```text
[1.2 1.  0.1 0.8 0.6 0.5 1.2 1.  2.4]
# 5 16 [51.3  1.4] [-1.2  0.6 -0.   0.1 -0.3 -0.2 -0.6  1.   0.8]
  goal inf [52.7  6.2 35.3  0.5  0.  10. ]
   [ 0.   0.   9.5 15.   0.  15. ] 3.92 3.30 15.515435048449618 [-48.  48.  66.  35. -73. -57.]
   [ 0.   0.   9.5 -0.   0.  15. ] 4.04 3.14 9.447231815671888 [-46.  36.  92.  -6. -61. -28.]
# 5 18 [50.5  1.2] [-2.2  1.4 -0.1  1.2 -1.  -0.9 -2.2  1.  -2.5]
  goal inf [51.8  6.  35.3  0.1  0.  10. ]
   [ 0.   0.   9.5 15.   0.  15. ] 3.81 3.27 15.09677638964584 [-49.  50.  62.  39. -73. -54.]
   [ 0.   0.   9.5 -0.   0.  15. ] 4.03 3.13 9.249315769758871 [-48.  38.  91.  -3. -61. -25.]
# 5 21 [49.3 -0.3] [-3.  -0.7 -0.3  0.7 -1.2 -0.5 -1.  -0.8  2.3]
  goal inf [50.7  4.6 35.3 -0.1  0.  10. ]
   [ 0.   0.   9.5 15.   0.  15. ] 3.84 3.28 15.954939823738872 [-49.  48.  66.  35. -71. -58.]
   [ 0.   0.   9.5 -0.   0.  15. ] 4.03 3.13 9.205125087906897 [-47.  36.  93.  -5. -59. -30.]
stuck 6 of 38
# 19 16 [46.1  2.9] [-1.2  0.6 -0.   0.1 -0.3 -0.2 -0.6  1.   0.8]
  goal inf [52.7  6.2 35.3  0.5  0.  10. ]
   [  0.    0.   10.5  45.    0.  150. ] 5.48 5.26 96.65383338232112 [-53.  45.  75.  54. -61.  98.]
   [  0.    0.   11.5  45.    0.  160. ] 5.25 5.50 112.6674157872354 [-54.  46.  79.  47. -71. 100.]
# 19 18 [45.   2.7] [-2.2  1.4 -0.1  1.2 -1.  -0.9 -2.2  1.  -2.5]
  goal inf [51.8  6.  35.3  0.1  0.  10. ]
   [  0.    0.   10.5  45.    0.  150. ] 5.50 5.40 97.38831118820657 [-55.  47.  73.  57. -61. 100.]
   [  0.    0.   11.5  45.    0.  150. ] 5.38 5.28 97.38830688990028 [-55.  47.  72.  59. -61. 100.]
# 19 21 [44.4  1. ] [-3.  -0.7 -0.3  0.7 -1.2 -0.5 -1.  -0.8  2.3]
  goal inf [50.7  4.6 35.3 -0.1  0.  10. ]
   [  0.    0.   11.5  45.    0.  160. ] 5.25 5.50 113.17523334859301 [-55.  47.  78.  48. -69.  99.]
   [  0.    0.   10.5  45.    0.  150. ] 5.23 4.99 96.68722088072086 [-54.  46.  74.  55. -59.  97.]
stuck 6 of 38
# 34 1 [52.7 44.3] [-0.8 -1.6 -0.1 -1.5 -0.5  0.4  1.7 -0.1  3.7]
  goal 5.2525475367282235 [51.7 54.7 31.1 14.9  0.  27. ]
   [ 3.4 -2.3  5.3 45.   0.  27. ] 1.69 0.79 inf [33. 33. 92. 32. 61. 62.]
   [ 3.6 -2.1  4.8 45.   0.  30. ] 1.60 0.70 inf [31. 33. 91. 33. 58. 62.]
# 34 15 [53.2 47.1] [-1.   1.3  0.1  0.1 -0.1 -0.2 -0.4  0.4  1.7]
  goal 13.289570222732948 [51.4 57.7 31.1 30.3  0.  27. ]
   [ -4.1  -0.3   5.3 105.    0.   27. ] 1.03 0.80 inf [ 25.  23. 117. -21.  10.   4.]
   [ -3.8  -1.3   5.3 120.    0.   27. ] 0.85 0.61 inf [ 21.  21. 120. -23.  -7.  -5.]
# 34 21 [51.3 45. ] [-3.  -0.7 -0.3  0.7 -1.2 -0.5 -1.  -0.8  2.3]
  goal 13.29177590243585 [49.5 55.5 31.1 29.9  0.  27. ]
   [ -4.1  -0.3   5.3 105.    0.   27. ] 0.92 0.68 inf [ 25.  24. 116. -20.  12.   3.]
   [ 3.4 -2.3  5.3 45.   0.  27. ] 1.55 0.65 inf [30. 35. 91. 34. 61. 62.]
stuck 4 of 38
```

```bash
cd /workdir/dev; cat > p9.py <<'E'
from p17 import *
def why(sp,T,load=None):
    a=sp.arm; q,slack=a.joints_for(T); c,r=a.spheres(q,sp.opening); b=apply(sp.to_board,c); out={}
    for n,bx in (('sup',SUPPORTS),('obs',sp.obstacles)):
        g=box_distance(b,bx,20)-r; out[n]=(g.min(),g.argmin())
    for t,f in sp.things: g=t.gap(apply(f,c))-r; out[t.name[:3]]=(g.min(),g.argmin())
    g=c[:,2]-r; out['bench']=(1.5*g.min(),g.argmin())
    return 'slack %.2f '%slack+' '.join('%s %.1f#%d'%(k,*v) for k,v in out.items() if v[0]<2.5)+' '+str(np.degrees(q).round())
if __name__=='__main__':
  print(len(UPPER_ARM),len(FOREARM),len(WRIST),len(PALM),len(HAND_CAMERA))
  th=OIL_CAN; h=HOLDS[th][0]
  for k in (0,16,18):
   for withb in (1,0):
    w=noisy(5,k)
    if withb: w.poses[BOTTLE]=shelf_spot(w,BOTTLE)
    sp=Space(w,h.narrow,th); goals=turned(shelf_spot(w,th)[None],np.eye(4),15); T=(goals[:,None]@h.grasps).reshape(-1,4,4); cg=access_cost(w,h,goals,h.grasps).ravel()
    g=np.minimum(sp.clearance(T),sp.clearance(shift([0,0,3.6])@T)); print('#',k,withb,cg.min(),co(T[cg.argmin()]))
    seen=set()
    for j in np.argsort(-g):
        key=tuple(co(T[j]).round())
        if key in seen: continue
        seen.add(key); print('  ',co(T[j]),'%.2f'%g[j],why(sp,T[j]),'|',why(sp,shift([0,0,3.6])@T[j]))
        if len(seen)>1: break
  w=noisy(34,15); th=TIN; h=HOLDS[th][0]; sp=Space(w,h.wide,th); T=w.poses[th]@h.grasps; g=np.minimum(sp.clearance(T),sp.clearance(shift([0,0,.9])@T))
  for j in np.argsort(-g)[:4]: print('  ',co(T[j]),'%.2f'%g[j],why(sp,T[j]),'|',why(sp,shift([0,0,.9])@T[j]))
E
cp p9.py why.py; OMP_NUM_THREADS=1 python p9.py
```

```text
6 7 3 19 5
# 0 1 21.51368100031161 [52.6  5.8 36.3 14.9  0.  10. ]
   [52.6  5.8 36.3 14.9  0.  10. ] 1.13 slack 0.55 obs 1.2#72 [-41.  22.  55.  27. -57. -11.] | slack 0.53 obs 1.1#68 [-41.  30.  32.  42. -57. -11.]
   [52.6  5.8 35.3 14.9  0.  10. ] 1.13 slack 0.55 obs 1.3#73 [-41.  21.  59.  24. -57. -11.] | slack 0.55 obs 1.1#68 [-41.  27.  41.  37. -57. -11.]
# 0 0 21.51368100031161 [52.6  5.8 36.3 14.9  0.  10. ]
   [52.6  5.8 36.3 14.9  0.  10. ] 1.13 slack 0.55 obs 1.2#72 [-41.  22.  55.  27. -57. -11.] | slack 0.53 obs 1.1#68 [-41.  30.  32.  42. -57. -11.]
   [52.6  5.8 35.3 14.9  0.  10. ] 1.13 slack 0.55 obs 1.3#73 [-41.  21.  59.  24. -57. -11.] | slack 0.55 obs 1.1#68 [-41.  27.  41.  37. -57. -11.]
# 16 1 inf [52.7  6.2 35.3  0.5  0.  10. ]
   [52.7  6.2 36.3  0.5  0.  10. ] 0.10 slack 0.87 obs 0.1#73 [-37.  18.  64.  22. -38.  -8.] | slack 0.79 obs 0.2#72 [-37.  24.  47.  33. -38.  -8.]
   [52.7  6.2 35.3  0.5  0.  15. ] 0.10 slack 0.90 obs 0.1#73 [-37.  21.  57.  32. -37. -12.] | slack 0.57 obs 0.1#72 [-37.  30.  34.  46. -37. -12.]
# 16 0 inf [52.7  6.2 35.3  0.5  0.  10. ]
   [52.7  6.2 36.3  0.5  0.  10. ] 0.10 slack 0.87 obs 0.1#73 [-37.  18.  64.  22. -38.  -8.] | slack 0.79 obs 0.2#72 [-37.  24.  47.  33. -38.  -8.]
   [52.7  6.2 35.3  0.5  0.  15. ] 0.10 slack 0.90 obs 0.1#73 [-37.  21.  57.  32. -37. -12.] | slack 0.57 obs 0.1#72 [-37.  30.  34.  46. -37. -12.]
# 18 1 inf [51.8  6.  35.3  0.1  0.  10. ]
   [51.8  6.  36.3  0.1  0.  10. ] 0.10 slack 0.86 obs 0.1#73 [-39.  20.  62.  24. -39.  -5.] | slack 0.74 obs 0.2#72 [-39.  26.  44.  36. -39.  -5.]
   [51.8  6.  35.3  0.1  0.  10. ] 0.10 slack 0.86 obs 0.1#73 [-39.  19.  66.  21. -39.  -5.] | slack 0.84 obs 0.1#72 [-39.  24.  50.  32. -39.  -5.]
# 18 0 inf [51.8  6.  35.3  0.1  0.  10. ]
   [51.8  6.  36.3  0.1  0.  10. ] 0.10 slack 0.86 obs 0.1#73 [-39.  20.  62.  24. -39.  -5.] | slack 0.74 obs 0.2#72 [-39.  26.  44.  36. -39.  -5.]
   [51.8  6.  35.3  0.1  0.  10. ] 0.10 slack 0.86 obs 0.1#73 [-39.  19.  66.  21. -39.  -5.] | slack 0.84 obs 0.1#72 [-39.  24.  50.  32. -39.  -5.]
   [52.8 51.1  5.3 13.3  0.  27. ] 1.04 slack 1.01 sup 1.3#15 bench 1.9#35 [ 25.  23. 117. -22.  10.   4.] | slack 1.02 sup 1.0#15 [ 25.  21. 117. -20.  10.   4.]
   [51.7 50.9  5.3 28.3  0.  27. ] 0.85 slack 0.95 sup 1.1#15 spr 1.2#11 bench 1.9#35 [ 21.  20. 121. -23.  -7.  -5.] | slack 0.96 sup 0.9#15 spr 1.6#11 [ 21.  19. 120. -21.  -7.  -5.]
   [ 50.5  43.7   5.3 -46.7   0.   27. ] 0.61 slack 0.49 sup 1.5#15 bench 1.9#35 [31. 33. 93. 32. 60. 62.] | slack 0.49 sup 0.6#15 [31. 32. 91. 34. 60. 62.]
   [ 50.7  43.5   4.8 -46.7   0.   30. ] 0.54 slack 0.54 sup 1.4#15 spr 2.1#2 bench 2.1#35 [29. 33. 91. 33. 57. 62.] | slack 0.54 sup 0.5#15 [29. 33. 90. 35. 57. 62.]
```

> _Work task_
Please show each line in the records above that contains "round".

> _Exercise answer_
    return 'slack %.2f '%slack+' '.join('%s %.1f#%d'%(k,*v) for k,v in out.items() if v[0]<2.5)+' '+str(np.degrees(q).round())
        key=tuple(co(T[j]).round())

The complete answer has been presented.